Faced with these mounting risks, the City Council's Budget and Finance Committee took decisive action on September 16, 2025. In a narrow 3-2 vote, the committee approved a new set of recommendations that represent a significant pivot from the full-steam-ahead expansion plan.

Instead of pushing forward with the entire $2.72 billion project before the 2028 Olympic and Paralympic Games, the new proposal calls for a more measured, phased approach:

  1. Close Out the Current Plan: The first step is to end all activities associated with the current expansion project plan.
  2. Modernize Before the Games: The city will use its investment in the Early Works Agreement to focus on deferred maintenance and essential upgrades to the existing LACC footprint. This includes critical improvements to technology, accessibility, fire safety systems, and cosmetic upgrades to enhance the visitor experience, all to be completed before March 2028.
  3. Initiate a New, Competitive Bidding Process: Following the 2028 Games, the city would initiate a new Request for Proposal (RFP) for a full expansion project, ensuring competitive bidding to control costs. This would also allow for exploring other options to maximize the site's economic impact, such as including housing or hotels.
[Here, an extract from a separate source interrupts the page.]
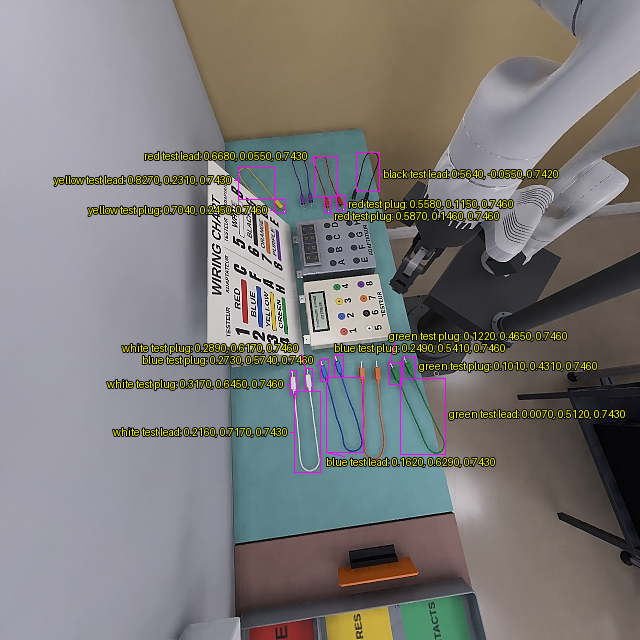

This new direction aims to balance the need for a modernized, Olympic-ready facility with a more financially responsible strategy that avoids locking the city into a massive, long-term debt obligation at a time of fiscal crisis.

The full City Council now faces a critical choice. Will it endorse this new, phased-in approach, or will it push forward with the original, more ambitious and costly expansion plan? The decision made in the coming days will not only determine the future of a vital city asset but will also set the course for Los Angeles's financial health for a generation to come.